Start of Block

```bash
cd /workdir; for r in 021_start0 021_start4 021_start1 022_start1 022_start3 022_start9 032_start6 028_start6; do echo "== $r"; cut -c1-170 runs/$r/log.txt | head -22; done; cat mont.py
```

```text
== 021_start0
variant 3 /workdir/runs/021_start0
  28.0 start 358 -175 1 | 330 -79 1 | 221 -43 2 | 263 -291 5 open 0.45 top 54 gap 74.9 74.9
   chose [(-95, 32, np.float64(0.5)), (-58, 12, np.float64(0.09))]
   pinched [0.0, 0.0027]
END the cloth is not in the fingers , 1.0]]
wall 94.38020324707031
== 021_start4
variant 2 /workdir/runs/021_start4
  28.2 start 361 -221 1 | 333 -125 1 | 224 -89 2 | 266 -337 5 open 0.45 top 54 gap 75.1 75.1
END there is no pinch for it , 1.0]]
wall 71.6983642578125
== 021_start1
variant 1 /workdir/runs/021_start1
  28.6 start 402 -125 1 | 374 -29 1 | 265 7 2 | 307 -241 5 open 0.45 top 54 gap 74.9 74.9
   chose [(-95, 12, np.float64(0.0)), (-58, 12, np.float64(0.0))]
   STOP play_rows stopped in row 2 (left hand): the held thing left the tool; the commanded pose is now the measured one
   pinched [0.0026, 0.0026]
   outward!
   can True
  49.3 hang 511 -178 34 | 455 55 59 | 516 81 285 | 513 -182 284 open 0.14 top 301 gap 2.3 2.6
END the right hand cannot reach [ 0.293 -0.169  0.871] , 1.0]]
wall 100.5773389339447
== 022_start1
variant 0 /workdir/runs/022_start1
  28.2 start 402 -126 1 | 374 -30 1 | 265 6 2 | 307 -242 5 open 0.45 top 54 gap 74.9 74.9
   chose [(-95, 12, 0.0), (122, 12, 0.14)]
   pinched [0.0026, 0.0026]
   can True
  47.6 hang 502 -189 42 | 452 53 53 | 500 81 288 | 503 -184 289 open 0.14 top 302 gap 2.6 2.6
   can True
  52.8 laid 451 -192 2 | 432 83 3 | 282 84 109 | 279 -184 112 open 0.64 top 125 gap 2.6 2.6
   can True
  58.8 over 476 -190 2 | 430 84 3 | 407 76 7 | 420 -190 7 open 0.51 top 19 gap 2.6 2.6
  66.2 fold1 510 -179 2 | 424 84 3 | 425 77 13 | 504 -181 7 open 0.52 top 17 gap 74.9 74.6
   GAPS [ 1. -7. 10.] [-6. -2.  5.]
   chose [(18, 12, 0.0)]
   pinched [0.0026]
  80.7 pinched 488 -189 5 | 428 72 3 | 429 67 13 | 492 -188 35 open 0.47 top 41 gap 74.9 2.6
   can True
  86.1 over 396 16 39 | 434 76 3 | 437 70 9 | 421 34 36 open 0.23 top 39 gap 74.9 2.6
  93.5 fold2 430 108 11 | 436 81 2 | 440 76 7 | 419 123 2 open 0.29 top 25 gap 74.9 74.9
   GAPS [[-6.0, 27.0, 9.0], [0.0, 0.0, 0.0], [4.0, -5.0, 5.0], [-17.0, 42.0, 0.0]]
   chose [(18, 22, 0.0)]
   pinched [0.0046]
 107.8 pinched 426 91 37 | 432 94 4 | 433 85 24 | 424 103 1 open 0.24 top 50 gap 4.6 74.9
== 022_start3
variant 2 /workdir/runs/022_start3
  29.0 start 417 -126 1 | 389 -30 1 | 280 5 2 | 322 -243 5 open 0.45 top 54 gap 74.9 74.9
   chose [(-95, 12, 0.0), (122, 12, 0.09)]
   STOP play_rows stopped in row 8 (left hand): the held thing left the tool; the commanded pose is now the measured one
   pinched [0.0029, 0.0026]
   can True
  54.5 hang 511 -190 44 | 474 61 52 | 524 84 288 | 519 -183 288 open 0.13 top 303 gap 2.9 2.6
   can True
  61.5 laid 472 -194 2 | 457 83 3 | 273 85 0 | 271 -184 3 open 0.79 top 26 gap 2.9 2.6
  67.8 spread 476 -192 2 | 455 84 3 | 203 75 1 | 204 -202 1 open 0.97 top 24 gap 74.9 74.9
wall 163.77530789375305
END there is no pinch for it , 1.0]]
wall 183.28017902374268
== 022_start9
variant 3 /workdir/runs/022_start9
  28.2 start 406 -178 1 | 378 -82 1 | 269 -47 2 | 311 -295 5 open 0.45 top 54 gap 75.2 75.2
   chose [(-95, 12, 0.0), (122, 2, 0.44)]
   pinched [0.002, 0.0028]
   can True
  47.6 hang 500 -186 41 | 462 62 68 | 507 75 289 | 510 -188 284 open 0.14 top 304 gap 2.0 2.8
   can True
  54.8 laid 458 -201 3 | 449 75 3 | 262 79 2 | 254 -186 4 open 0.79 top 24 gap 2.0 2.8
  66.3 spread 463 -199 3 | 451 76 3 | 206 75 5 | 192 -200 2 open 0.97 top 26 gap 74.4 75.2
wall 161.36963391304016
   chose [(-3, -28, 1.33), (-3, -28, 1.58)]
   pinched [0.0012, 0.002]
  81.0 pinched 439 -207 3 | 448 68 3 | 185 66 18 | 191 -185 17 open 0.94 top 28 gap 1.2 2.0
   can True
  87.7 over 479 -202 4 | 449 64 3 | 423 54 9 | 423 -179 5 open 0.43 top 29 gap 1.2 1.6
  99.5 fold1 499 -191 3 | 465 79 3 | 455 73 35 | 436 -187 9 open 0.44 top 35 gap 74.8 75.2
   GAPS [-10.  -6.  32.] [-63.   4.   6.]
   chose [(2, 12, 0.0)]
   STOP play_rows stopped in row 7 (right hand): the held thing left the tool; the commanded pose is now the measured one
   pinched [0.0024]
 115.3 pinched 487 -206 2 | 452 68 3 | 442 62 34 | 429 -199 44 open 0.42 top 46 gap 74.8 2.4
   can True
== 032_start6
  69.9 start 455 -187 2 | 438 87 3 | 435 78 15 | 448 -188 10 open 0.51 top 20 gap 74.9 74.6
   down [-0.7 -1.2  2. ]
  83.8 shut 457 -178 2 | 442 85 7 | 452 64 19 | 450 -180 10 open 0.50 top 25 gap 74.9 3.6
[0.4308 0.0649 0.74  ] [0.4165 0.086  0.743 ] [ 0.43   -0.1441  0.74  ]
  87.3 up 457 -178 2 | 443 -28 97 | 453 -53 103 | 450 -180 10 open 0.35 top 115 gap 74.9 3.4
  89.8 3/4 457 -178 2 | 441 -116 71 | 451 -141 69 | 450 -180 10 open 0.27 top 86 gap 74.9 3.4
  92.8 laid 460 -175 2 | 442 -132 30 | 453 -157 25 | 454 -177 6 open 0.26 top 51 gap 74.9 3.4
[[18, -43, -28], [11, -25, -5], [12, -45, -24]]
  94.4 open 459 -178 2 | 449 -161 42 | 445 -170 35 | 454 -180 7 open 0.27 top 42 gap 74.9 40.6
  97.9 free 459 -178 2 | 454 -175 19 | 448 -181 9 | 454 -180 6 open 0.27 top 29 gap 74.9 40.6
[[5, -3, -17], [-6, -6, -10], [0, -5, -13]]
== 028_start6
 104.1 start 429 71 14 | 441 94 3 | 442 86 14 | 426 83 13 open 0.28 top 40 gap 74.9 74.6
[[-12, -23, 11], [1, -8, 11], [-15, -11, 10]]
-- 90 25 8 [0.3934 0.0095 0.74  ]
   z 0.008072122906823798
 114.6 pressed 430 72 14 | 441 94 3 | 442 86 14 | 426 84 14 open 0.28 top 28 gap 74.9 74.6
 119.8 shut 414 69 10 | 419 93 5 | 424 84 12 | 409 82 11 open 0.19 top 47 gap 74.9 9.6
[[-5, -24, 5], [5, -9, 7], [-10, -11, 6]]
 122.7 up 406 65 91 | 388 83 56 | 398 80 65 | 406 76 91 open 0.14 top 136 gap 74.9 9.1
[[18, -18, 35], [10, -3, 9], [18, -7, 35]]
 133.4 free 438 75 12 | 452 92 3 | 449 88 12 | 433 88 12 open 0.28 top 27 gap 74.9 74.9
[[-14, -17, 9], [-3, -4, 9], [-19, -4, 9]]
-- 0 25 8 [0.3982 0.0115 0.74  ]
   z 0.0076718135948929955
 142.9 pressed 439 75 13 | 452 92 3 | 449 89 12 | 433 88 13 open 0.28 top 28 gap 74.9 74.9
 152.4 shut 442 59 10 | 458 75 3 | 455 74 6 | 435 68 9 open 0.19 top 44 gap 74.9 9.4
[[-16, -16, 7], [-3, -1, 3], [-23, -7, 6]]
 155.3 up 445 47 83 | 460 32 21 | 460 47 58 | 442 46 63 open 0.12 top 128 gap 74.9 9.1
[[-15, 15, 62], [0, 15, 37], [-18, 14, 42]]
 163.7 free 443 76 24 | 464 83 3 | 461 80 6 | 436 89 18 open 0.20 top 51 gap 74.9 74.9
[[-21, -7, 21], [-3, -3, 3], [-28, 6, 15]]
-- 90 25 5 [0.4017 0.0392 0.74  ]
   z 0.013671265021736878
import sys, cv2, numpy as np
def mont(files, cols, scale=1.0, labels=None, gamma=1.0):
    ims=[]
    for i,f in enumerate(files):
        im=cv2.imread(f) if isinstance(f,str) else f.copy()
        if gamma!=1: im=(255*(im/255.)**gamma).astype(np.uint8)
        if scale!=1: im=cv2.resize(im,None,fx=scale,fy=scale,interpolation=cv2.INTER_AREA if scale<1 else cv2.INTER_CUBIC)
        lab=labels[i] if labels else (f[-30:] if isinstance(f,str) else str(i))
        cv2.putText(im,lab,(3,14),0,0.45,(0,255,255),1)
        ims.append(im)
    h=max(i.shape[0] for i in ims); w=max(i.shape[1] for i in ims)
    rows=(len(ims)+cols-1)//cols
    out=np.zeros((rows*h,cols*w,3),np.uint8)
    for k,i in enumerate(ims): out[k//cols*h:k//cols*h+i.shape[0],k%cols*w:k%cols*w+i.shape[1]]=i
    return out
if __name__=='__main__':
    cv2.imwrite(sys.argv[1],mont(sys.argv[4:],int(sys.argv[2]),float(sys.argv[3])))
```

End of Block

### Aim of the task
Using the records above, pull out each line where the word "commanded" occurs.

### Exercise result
   STOP play_rows stopped in row 2 (left hand): the held thing left the tool; the commanded pose is now the measured one
   STOP play_rows stopped in row 8 (left hand): the held thing left the tool; the commanded pose is now the measured one
   STOP play_rows stopped in row 7 (right hand): the held thing left the tool; the commanded pose is now the measured one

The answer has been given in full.